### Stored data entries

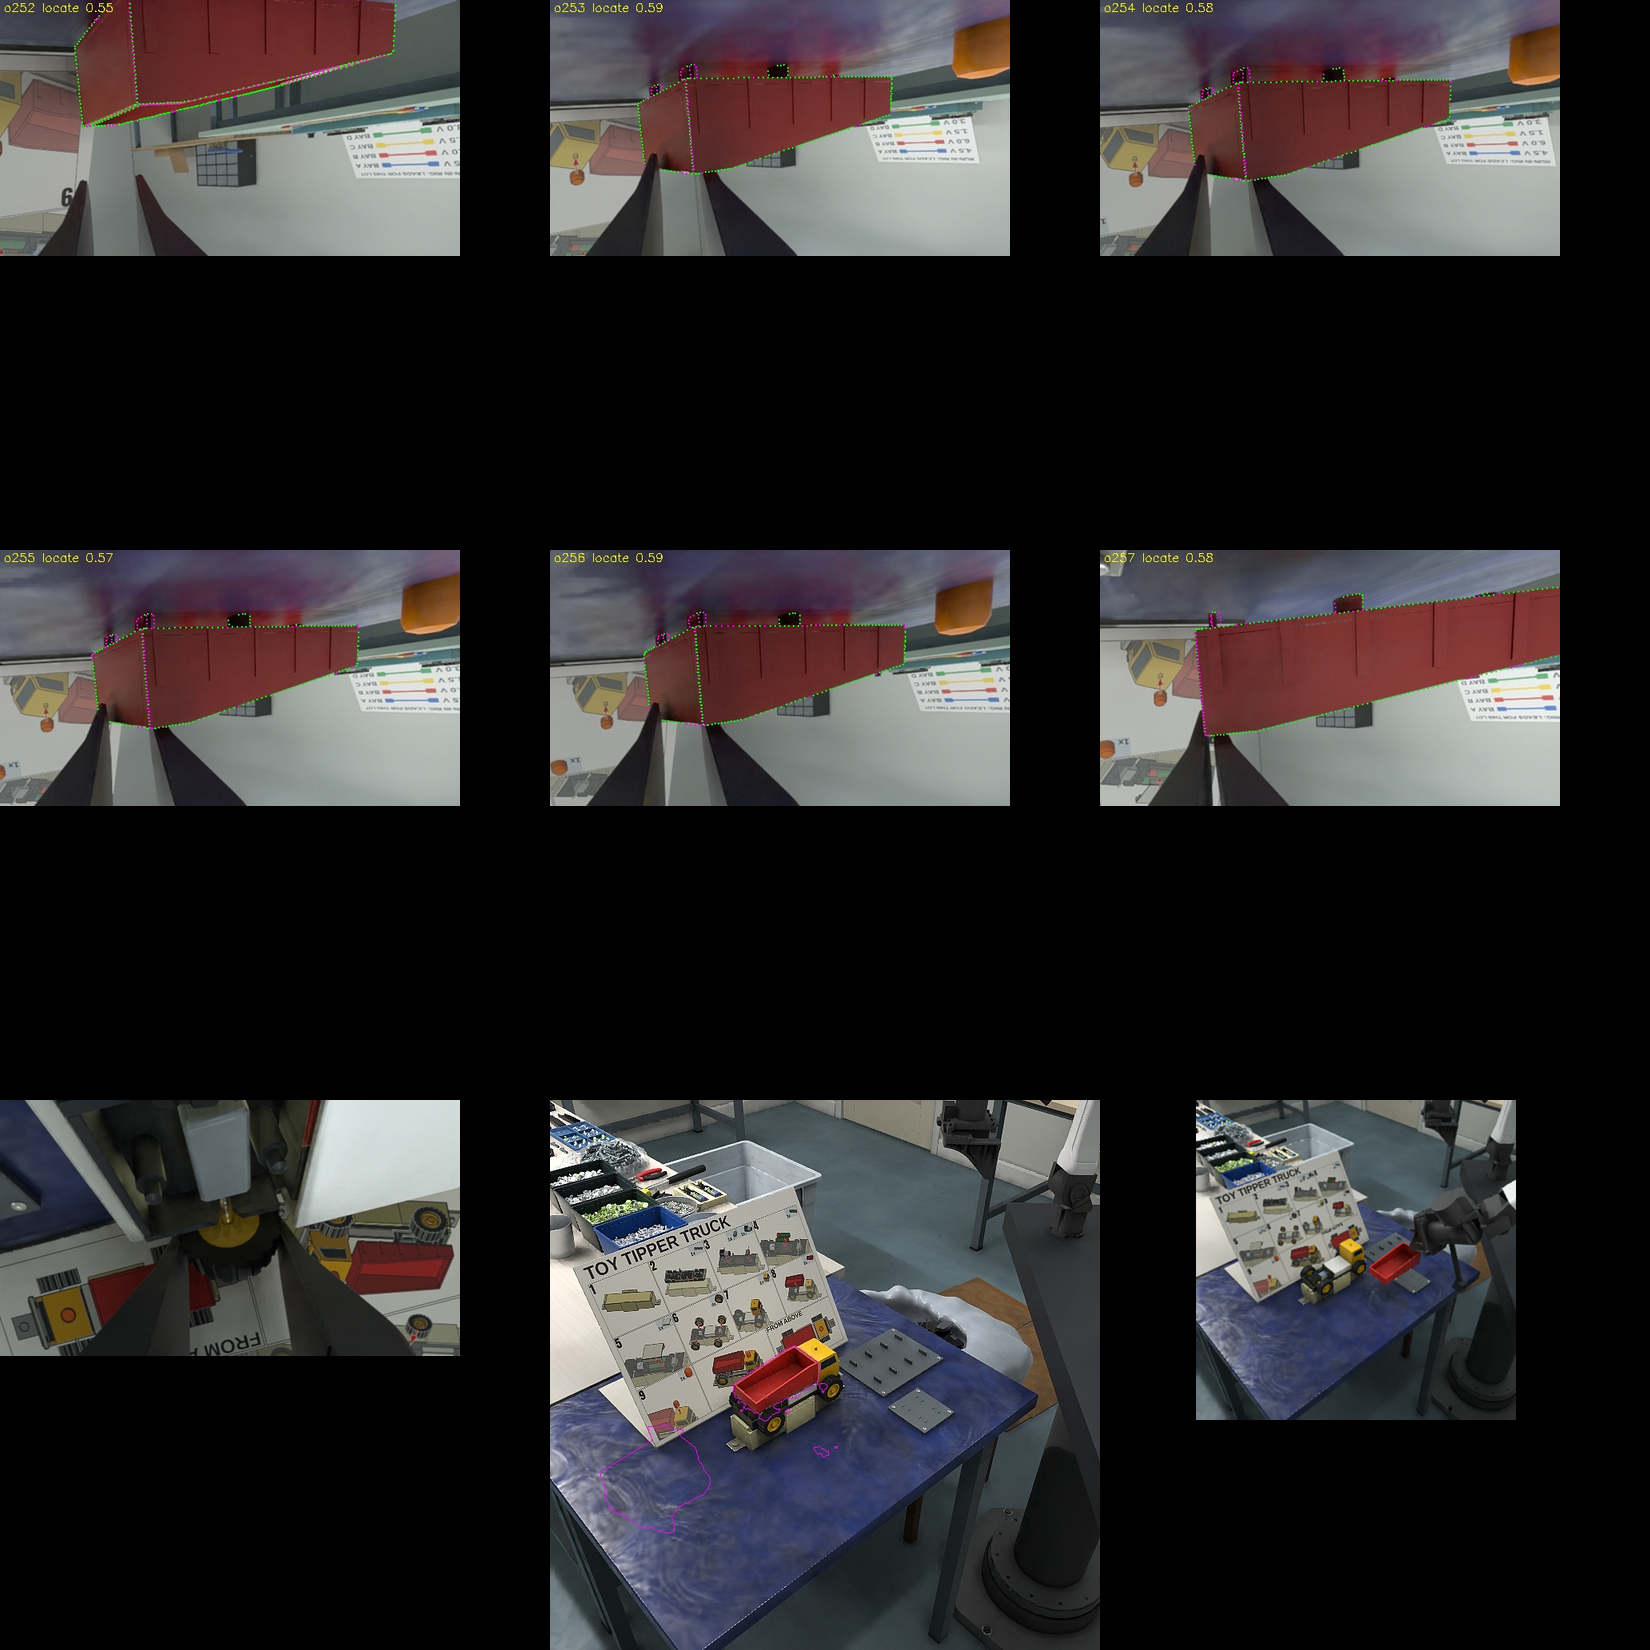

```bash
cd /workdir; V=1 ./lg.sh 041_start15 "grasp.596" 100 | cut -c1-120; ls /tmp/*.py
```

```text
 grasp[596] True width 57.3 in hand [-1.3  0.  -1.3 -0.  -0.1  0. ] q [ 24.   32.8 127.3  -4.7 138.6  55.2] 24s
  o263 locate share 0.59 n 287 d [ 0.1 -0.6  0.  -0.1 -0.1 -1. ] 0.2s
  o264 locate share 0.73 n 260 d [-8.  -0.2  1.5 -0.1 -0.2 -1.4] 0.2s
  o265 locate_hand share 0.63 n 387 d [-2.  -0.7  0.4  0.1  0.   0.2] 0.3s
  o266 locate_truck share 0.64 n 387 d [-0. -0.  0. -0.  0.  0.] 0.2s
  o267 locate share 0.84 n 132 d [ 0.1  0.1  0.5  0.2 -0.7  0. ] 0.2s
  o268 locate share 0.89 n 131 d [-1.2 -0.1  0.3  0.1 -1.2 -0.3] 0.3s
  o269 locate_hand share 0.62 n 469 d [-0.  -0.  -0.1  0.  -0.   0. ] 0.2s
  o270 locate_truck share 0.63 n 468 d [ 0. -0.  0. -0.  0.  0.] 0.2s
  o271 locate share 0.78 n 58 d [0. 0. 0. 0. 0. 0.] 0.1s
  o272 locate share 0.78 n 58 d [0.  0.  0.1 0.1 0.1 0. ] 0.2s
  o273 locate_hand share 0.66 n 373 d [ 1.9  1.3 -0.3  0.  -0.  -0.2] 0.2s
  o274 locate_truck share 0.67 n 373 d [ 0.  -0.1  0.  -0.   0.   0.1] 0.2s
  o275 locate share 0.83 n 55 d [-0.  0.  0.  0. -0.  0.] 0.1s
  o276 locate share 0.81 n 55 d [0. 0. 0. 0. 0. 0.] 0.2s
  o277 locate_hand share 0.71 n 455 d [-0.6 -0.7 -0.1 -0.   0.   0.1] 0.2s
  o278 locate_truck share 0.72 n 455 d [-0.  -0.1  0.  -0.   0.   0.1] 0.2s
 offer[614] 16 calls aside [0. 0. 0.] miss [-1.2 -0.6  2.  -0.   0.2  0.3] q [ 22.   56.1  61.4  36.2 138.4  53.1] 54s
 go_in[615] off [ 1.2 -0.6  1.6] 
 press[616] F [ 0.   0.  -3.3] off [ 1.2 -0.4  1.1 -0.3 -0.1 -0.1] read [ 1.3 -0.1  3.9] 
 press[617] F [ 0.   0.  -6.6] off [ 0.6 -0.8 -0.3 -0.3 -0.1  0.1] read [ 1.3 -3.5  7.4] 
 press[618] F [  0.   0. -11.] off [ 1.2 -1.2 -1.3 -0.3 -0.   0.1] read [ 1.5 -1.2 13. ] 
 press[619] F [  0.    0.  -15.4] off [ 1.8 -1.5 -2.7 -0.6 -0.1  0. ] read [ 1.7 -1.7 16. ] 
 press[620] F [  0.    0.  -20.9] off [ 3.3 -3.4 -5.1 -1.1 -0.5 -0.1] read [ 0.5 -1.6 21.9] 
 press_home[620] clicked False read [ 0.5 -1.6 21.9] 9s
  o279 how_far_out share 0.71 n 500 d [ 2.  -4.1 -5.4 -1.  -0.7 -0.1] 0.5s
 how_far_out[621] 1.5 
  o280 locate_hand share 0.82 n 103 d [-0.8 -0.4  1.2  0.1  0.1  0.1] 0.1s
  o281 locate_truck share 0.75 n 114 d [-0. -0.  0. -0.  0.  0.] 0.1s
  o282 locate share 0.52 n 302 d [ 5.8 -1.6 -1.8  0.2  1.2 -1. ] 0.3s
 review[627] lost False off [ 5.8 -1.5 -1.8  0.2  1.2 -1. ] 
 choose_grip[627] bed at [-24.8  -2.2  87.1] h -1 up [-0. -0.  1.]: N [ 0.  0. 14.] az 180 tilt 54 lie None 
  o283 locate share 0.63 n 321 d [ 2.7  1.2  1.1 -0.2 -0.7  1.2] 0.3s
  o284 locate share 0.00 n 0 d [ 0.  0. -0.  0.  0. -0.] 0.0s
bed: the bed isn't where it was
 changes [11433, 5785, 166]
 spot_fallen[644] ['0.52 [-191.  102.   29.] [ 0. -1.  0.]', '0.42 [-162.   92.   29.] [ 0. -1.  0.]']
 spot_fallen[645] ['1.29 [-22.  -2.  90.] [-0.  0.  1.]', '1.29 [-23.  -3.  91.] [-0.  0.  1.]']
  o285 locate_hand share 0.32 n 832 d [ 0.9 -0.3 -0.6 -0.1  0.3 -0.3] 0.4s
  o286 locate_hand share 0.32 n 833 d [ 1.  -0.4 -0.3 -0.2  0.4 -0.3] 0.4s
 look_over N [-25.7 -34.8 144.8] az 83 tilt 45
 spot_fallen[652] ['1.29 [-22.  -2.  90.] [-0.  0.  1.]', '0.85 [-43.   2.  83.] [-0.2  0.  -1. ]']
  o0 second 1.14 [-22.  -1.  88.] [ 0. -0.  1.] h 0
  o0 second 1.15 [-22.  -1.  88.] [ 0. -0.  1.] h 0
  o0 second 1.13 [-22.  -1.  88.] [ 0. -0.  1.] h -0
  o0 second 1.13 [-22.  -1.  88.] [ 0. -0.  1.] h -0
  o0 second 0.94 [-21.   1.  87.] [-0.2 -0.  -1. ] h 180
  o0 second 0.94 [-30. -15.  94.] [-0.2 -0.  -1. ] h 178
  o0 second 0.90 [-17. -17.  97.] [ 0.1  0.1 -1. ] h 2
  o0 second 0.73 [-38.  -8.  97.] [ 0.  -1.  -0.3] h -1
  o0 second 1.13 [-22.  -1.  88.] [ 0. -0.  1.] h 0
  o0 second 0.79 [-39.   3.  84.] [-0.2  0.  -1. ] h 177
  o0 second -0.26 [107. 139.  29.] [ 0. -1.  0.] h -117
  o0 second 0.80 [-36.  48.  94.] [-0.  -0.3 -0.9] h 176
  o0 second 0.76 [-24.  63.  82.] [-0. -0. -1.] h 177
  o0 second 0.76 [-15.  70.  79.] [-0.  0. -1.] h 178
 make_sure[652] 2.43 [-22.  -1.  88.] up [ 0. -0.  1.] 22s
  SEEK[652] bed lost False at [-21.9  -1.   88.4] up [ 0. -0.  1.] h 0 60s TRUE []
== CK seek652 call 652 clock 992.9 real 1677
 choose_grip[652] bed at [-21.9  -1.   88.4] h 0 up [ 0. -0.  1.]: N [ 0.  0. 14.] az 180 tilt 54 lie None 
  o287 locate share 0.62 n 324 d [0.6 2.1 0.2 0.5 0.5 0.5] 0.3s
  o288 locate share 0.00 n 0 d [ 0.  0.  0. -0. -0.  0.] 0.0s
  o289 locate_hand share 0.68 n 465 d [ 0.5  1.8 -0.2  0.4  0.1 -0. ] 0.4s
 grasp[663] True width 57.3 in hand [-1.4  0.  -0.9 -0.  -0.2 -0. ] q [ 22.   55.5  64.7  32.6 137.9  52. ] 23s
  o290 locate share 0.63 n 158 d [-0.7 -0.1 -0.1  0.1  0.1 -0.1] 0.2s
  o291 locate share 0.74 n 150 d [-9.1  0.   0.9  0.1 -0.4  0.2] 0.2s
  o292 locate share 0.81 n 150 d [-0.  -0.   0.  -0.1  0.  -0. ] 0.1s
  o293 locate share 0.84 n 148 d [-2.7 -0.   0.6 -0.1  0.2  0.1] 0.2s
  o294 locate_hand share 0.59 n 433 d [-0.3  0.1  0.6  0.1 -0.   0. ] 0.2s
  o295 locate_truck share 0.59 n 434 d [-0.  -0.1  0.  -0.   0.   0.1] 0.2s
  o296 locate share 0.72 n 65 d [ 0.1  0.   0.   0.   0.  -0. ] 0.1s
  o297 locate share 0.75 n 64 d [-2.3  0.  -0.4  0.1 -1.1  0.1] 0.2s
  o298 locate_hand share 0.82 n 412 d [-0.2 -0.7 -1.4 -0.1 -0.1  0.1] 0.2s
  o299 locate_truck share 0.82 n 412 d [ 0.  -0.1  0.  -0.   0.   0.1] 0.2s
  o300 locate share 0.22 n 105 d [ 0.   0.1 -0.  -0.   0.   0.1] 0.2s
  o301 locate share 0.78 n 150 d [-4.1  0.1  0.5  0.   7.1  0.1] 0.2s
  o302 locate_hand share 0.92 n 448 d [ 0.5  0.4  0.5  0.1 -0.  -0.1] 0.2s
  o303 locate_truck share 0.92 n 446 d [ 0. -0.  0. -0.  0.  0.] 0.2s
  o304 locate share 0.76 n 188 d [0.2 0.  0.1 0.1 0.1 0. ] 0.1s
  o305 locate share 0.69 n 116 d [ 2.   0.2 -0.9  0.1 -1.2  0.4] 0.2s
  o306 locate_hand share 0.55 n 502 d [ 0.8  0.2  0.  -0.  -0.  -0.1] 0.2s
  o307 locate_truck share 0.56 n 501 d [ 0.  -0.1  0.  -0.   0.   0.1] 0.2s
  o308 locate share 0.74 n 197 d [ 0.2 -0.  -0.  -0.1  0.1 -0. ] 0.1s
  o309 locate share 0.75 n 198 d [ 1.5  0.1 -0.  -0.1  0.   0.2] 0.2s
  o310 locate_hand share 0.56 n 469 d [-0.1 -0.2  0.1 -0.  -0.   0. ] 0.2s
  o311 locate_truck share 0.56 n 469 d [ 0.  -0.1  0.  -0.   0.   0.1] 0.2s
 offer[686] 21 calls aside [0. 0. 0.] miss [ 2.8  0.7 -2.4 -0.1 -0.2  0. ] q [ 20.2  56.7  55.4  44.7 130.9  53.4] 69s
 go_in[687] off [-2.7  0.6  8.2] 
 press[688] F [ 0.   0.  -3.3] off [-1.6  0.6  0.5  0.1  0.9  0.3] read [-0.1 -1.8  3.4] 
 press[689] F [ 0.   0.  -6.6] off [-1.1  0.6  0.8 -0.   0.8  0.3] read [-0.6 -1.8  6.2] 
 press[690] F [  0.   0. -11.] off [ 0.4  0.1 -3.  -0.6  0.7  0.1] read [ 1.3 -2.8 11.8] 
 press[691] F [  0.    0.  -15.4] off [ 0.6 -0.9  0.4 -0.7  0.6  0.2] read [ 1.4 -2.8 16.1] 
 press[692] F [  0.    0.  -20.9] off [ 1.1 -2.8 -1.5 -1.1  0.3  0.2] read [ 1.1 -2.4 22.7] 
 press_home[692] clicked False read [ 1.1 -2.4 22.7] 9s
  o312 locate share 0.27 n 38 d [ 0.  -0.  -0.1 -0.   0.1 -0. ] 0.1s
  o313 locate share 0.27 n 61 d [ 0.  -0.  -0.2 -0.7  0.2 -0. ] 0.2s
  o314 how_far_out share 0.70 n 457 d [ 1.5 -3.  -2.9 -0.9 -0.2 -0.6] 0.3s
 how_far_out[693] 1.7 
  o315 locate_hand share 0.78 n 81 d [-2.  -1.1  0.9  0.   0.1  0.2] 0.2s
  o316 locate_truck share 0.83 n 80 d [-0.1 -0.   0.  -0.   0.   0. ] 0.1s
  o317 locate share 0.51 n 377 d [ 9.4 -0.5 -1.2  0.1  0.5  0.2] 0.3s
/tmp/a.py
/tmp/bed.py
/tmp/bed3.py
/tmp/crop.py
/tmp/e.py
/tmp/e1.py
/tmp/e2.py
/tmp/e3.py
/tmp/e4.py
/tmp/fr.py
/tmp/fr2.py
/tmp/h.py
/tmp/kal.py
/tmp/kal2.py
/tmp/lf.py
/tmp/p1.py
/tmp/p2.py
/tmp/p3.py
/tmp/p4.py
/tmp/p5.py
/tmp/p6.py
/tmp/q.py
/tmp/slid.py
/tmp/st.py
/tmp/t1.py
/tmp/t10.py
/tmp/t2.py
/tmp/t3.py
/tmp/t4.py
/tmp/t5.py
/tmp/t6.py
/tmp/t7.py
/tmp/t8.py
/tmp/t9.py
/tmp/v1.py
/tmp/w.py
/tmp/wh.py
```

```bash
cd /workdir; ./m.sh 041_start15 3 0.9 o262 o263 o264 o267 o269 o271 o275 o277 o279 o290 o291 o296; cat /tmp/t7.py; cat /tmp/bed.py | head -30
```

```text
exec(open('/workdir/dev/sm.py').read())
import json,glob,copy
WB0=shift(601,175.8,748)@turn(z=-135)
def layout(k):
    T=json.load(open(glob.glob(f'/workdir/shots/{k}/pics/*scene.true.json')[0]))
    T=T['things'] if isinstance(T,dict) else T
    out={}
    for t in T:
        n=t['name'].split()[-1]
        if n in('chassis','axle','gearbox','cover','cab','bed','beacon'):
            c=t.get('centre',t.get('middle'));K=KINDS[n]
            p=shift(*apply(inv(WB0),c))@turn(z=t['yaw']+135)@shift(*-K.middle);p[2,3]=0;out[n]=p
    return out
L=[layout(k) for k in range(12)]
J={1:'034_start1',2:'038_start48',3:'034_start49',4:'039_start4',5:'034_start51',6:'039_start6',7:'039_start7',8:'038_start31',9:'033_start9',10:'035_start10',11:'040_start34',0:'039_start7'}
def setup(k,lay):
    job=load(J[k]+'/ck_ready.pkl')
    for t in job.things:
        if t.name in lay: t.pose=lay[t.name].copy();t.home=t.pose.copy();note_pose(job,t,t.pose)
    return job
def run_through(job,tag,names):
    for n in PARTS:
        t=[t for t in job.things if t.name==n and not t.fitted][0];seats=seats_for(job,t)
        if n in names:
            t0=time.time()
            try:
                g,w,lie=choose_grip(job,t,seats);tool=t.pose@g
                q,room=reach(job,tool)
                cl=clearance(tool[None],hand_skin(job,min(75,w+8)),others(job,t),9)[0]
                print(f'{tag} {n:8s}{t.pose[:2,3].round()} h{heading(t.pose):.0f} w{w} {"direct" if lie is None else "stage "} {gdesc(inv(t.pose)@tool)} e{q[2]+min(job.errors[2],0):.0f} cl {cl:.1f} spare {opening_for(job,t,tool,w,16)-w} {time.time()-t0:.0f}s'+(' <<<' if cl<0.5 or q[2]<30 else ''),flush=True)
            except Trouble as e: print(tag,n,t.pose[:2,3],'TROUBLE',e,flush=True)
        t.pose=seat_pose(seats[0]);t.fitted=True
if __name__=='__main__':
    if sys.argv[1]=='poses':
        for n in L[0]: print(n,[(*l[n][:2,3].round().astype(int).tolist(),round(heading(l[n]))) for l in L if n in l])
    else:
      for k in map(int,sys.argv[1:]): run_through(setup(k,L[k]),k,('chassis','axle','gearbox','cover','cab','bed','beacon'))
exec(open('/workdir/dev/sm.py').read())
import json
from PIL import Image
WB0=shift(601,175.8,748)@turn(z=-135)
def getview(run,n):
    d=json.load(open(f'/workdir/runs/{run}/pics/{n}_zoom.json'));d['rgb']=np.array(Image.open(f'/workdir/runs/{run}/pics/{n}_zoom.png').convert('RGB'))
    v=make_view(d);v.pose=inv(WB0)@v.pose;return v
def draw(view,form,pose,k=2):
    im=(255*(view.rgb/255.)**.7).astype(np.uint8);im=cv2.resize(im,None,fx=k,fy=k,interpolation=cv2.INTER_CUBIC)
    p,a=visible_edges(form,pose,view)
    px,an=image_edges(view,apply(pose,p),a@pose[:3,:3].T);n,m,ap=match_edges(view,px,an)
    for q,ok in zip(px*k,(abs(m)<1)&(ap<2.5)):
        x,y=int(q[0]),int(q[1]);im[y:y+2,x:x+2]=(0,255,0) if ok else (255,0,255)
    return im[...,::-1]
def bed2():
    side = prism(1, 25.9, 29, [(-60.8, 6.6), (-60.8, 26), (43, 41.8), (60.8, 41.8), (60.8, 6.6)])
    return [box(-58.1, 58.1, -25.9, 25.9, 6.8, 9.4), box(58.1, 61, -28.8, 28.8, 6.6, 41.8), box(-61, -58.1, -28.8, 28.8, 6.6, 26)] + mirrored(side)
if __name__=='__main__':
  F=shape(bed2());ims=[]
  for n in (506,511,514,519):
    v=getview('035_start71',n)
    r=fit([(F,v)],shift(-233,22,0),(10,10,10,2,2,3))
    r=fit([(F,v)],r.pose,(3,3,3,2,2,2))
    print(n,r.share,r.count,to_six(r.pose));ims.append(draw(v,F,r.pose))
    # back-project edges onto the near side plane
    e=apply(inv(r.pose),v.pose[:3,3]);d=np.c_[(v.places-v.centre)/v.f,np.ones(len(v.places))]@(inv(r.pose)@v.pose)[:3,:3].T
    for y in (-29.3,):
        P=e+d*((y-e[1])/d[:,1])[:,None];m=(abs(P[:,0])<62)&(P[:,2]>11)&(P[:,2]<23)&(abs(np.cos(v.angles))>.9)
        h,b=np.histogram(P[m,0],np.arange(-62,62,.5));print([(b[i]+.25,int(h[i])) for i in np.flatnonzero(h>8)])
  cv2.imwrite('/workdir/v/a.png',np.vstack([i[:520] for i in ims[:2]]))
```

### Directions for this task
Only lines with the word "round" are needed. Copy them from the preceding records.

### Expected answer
                print(f'{tag} {n:8s}{t.pose[:2,3].round()} h{heading(t.pose):.0f} w{w} {"direct" if lie is None else "stage "} {gdesc(inv(t.pose)@tool)} e{q[2]+min(job.errors[2],0):.0f} cl {cl:.1f} spare {opening_for(job,t,tool,w,16)-w} {time.time()-t0:.0f}s'+(' <<<' if cl<0.5 or q[2]<30 else ''),flush=True)
        for n in L[0]: print(n,[(*l[n][:2,3].round().astype(int).tolist(),round(heading(l[n]))) for l in L if n in l])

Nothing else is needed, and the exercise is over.